Shashi Tharoor, a former member of parliament from India's main opposition Congress party. Photo: Reuters/ Anindito Mukherjee
Shashi Tharoor, a former member of parliament from India's main opposition Congress party. Photo: Reuters/ Anindito Mukherjee

Former Member of Indian Parliament and Congress leader Shashi Tharoor has been charged with aiding in the suicide of his wife, a Dubai-based business executive whose body was found in a five-star hotel in Delhi more than four years ago.

Patiala House Court in Delhi said on Tuesday there were “sufficient” grounds to proceed against Tharoor under Section 306 (Cruelty to Wife) and 498 A (Abetment of Suicide) of the Indian Penal Code. He is the sole accused in the police charge sheet, which runs to around 3,000 pages.

Tharoor was ordered to appear in the court on July 7. He said in a Twitter tweet he would “vigorously” defend himself, adding: “I find the charges preposterous and baseless, the product of malicious & vindictive campaign against myself”.

The timing could not be worse for Congress, as the case could tarnish the party’s reputation during the 2019 general elections if Tharoor is found guilty. The cruelty charge can carry a jail term of three years, and abetment to suicide a sentence of up 10 years.

Sunanda Pushkar was found dead by Tharoor and two aides on January 17, 2014, with an initial post-mortem suggesting that she might have died from a drug overdose. As many as 27 Alprax tablets   were found in her room, but it wasn’t clear how many she had taken.

Subsequent reports emerged of injuries to Pushkar’s body, including a bite mark on her left palm and signs of injections, which had not caused her death. Doctors who did the autopsy said that she died an unnatural and sudden death.

However, the lead doctor, Dr. Sudhir Gupta of the All India Institute of Medical Sciences forensic medicine department, said he had been  pressured to alter Pushkar’s post-mortem report, though this was denied by the hospital where it was performed.

The police charge sheet alleges that Pushkar was subjected to mental and physical cruelty which led to her committing suicide. On Tuesday the court was told that emails and social media posts by Pushkar before her death should be seen as “a dying declaration”.

In one e-mail sent to Tharoor nine days before she died, Pushkar had said: “I don’t care about the test.
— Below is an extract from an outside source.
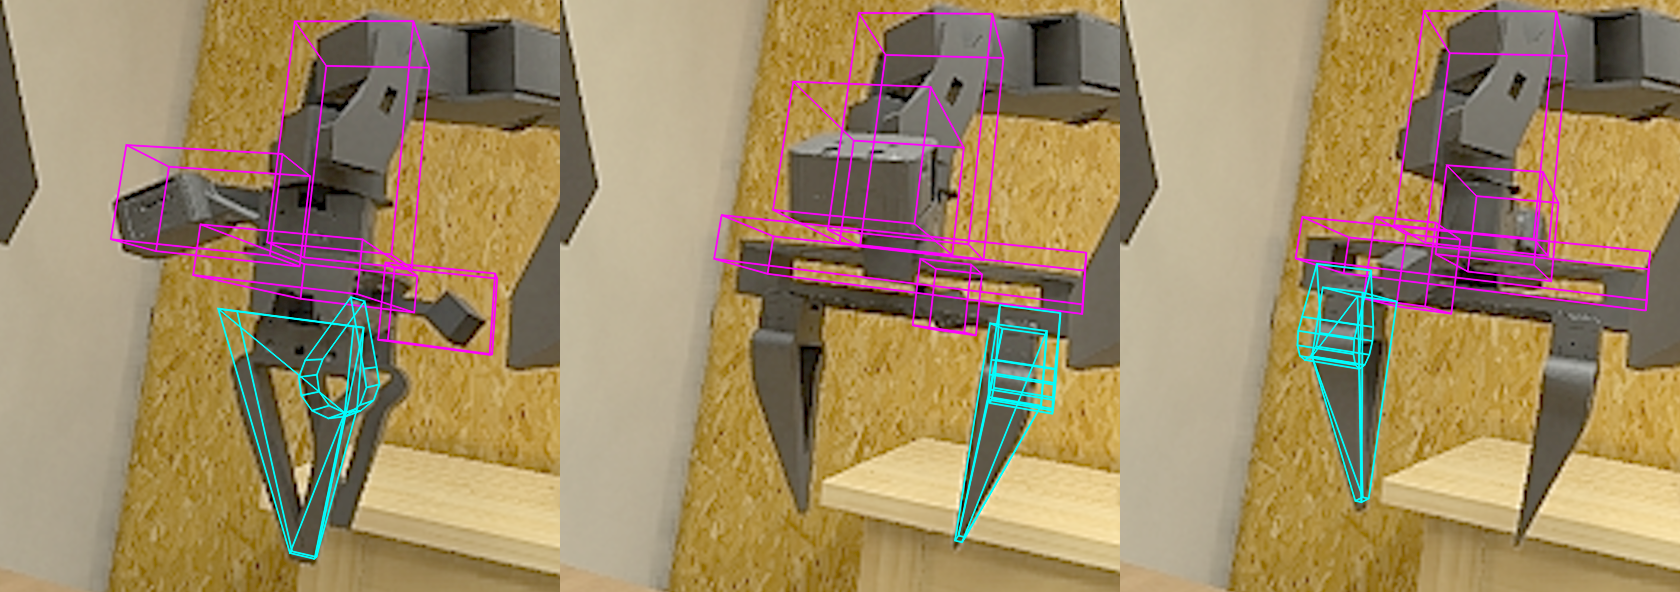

I have no desire to live … all I pray for is death.” The “test” referred to medical tests Pushkar was undergoing because of her ailments, and police said it was evidence Tharoor had abetted in her suicide and subjected her to mental cruelty.

The private life of the couple, who married in 2010, spilled into the public arena even before Pushkar’s death, when she reportedly used her husband’s Twitter account to publish tweets allegedly sent to him by a Pakistani journalist called Mehr Tarar that inferred they were having an affair. Pushkar even accused Tarar of being an agent for Pakistan’s Inter-Services Intelligence organization.

During Tuesday’s hearing, Special Public Prosecutor Atul Shrivastava referred to Section 113A of the Indian Evidence Act and told the court: “It is presumed that if she has committed suicide, she must have been subjected to cruelty before death. Court may take cognisance of this fact that it is a case of abetment, as the death has taken place within seven years of the marriage, and under the law, a case of abetment is made out.”

Tharoor, then a Union minister, wrote to then Home Minister Sushil Kumar Shinde in 2014 pledging his “full and unstinting cooperation” with the investigation into Pushkar’s death. He also said that he was “horrified” to read the speculation being circulated in Indian media.

On Tuesday Tharoor asked the media to respect his right to privacy.